Sony WH-1000XM5 review

It’s not something I’m doing casually when I say a product is “the best” of everything. Because everyone has unique tastes and requirements, I always strive to tailor my recommendations to the person receiving them. On the other hand, when someone asks, “Which noise canceling headphones should I buy?” My answer to this question is “the Sonys” almost every time.

Okay, one of the newer models from Bose can also be hailed from time to time, and in general I find the sound of Bose headphones to be more balanced right out of the box. Plus, there are other fantastic choices available for people working on a budget. However, Sony has been at the forefront of noise-canceling headphone innovation for the past few years, and the all-new WH-1000XM5 headphones, which retail for $400, are no exception to this trend.

Multiple leaks have revealed that the WH-1000XM5 sports a more streamlined and modern appearance. While the beauty is in the eye of the beholder and all that, I find the WH-1000XM5 earphones simply look more sophisticated than their predecessors. This is especially true considering that Sony has only made minor design tweaks to the MDR-1000X headphones since their introduction in 2016. That look was starting to look a bit dated and the headphones had never really been all what fashion to start with.

In addition, the new layout is more comfortable. The headband padding now extends across the entire top of the helmet, and the material that makes up the pads seems to be denser and a bit more substantial. Those with larger ears may also appreciate the extra space provided in the cups.

All this contributes to a design that is not only more aesthetic, but also more comfortable and robust to the touch. The only major downside to the new, bigger design is that it’s just taller.

The headphones no longer have secondary hinges, so to store them, the Sonys have to be folded flat (instead of compressing into a smaller size). Consequently, the new carrying case is also larger, taking up more room in your handbag as a result of this change.

However, making a travel-friendly helmet larger, rather than smaller, seems odd. Another odd decision for travel: no adapter for those weird dual 3.5mm jacks only used on airplanes. The $400 price tag might be problematic for frequent travelers (you can get one for around five bucks, though). The 1000XM5 has undergone iterative and substantial advancements. 1000XM5 noise cancellation is better than 1000XM4. There’s a small improvement in suppressing high-frequency noises like speech (vs. low-frequency sounds like the hum of the air conditioner).

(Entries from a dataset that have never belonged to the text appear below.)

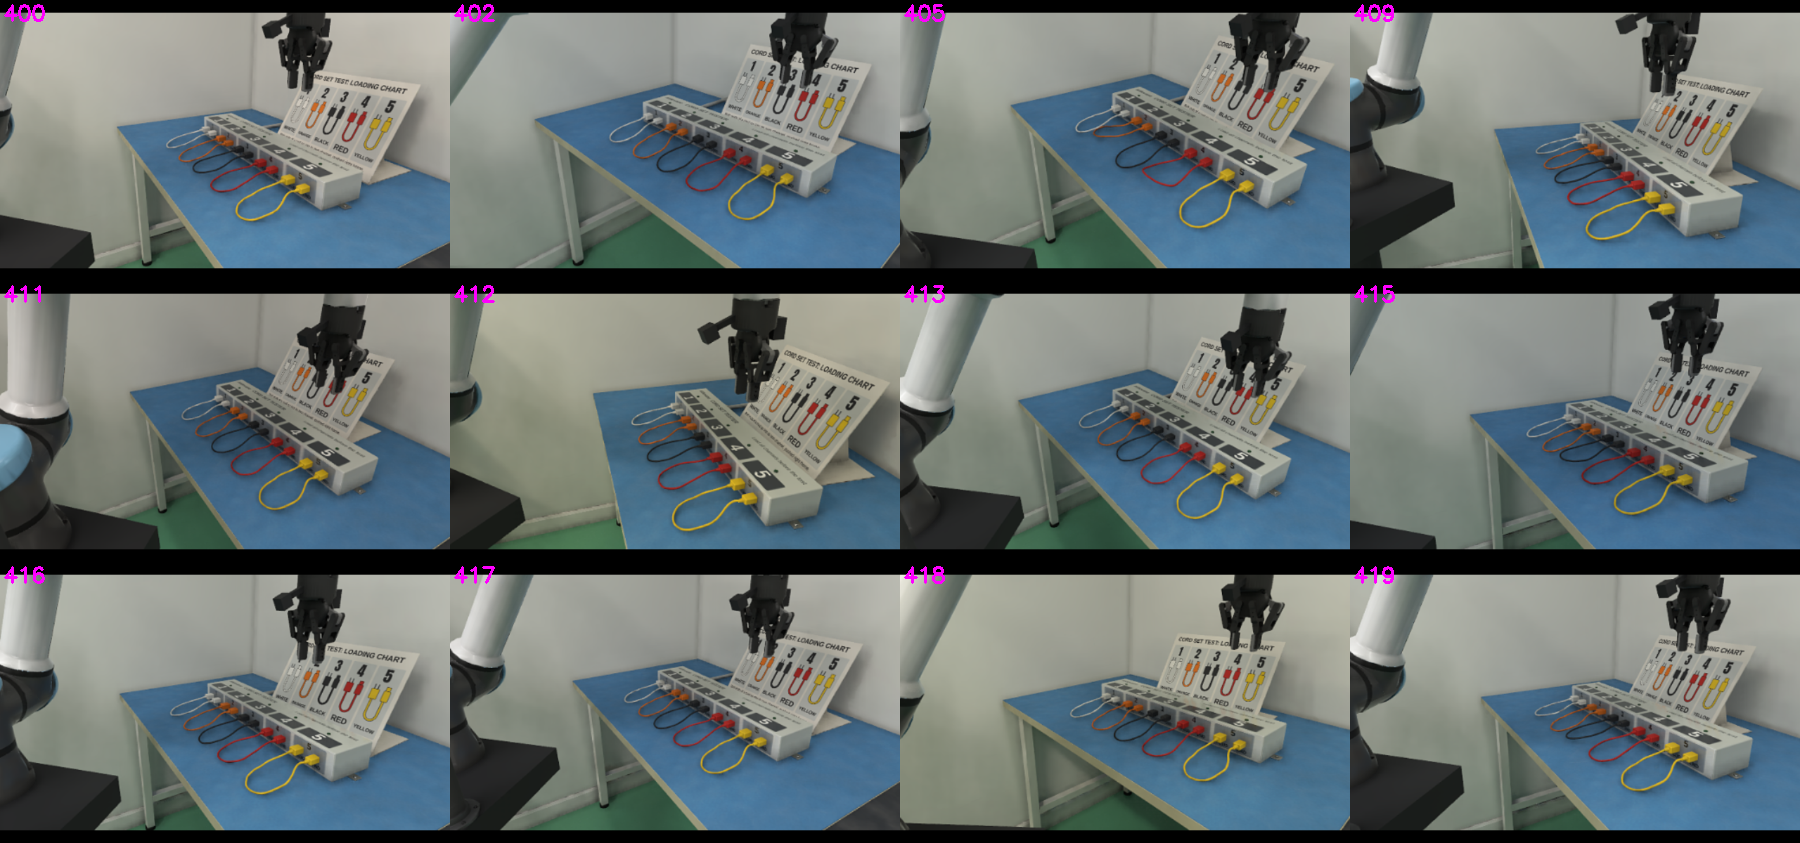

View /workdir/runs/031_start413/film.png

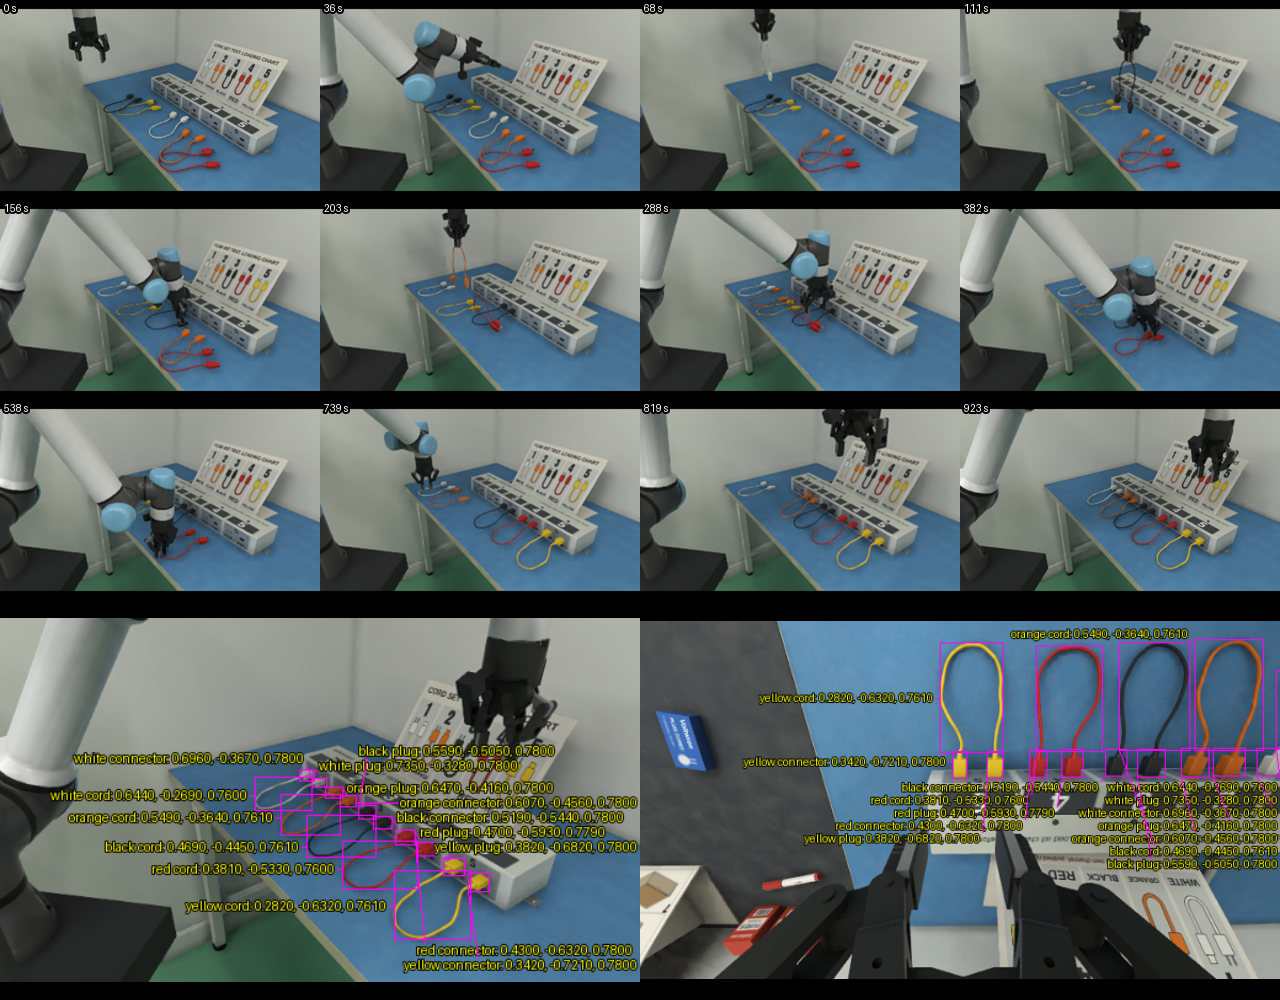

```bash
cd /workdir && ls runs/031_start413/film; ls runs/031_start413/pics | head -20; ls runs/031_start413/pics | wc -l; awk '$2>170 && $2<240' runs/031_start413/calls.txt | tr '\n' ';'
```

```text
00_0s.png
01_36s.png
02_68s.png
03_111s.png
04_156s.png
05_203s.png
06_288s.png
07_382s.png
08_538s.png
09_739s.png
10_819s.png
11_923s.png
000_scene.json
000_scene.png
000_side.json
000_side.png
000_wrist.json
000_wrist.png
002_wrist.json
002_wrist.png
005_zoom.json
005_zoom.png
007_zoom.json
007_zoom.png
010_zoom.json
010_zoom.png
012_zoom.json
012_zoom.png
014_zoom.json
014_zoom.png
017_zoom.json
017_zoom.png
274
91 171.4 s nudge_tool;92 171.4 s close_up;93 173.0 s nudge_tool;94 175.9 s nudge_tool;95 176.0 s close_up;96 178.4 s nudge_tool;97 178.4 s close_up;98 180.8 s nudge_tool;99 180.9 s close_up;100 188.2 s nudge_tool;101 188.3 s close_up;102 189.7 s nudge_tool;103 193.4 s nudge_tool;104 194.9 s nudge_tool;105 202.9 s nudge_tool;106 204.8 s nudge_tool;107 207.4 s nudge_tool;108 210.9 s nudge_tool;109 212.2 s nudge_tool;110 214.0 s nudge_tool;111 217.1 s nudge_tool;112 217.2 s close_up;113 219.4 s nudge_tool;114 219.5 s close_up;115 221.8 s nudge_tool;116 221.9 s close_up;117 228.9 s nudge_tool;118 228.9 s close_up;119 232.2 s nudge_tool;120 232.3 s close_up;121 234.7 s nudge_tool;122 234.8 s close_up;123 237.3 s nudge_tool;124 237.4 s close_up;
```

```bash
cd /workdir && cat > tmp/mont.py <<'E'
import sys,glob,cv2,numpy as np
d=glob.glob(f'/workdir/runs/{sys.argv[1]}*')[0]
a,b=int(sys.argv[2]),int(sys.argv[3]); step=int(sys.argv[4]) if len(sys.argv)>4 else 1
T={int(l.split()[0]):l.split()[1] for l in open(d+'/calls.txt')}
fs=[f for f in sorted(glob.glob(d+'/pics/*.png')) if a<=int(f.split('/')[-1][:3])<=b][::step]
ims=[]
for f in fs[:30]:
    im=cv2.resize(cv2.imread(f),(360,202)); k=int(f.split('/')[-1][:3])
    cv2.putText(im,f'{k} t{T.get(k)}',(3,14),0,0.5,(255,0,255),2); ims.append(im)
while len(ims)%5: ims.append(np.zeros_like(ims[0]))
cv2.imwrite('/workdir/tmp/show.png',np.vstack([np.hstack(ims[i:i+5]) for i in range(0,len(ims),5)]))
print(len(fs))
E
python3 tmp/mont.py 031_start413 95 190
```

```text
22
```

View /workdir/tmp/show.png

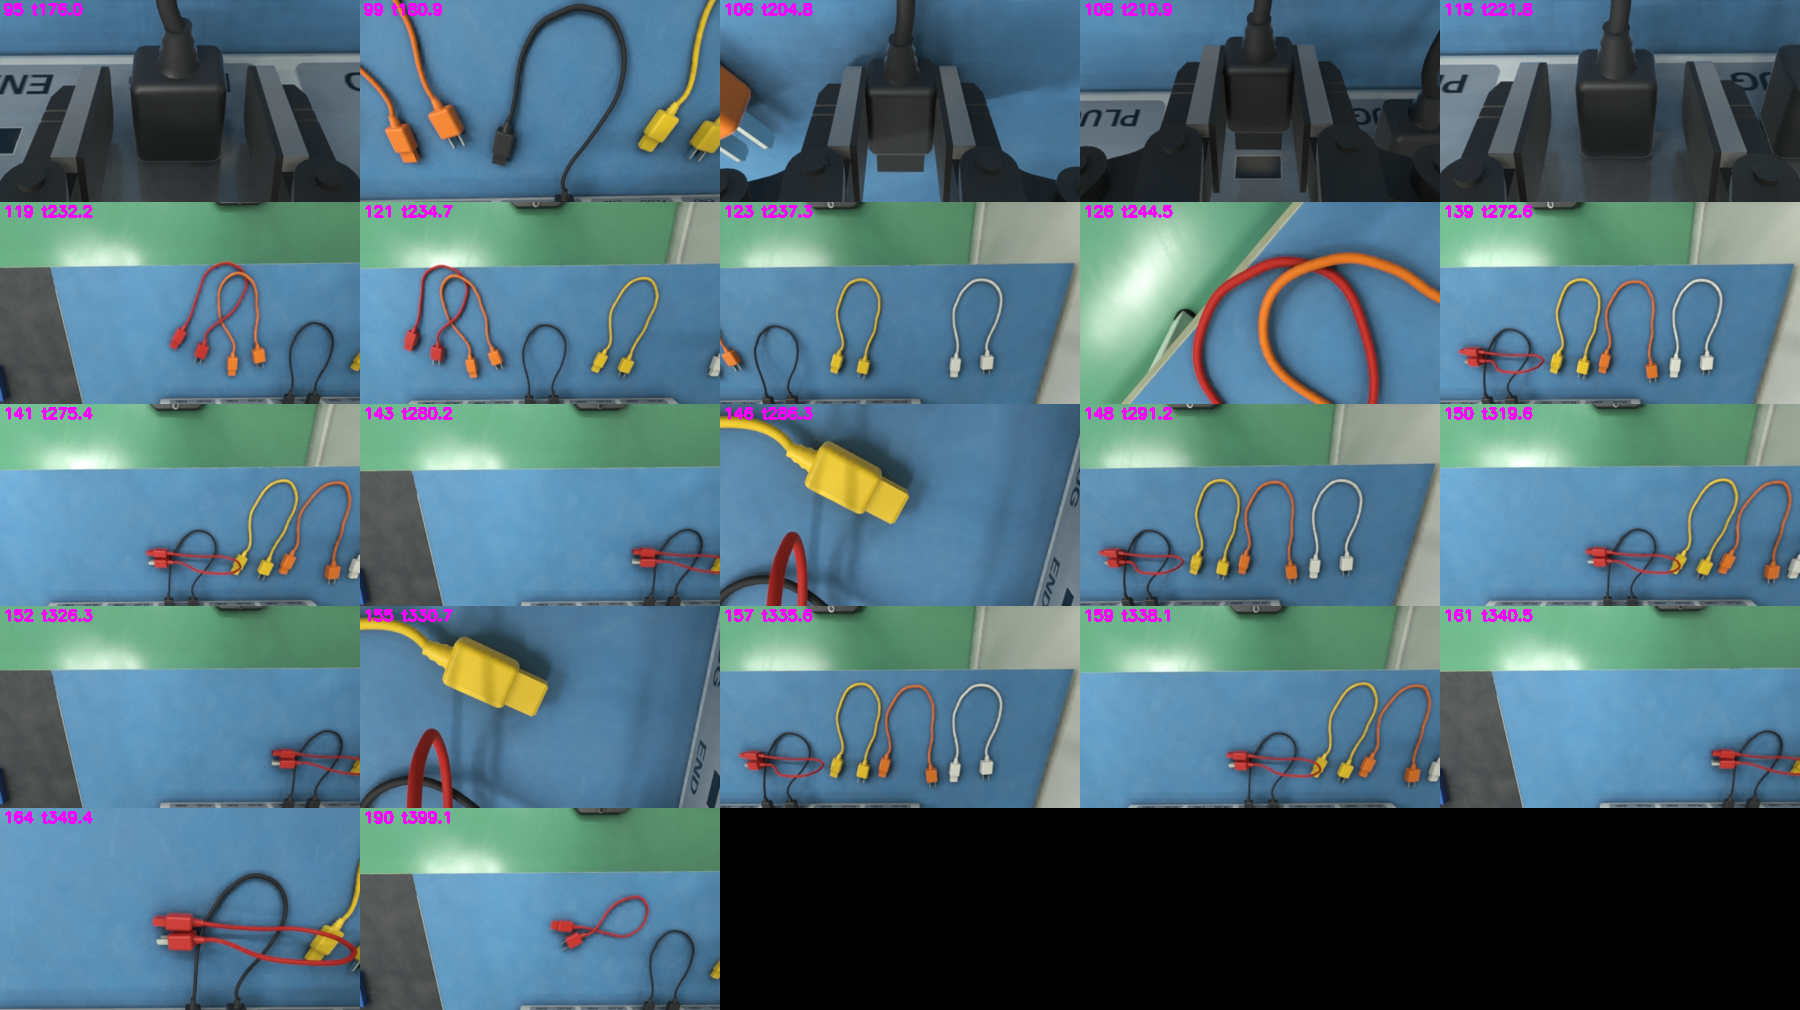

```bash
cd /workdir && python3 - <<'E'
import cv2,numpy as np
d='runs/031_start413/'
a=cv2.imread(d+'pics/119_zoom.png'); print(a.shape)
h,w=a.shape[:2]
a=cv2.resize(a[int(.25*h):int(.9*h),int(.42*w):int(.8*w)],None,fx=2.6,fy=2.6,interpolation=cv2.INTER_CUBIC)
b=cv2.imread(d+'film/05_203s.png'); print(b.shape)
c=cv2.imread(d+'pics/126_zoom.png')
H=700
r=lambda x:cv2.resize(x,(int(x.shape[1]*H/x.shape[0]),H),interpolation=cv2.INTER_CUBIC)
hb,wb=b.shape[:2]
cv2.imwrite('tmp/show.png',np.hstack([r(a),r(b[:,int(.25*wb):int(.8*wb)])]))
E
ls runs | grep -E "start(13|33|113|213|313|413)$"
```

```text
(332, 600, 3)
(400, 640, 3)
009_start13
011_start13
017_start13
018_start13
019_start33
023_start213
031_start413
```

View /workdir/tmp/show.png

Sony believes AI, additional microphones and more powerful processors will improve performance. Either way, you get some of the best noise canceling performance available. Headphones that sound better than before. The 1000XM4’s bass and treble were too “V-shaped” for my liking. My ears and headphone measurement setup prefer the 1000XM5. Still too much bass, but otherwise neutral. Picky audiophiles don’t have to worry about an explosive low end thanks to Sony’s Headphone Connect software.

Having huge hair like me can cause distortion artifacts. The 1000XM5s use their microphones to limit bass output in low tightness, which affects many eyeglass wearers. This is useful because you don’t lose low end due to poor fit. This can cause noticeable distortion when playing loud music with other noise canceling headphones.

Poor sealing forces the speaker to work harder to produce more powerful bass. Sony can improve bass output and distortion for people with thick hair, or make thicker earpads for a universal fit. Reducing the amount of bass in the Sony app helps reduce distortion.

Aside from sound quality, my favorite upgrade is proper Google Assistant (and Alexa) keyword detection. Previous Sony models included the Google Assistant connection, but required holding down a button while speaking. It was clunky, so I rarely used it.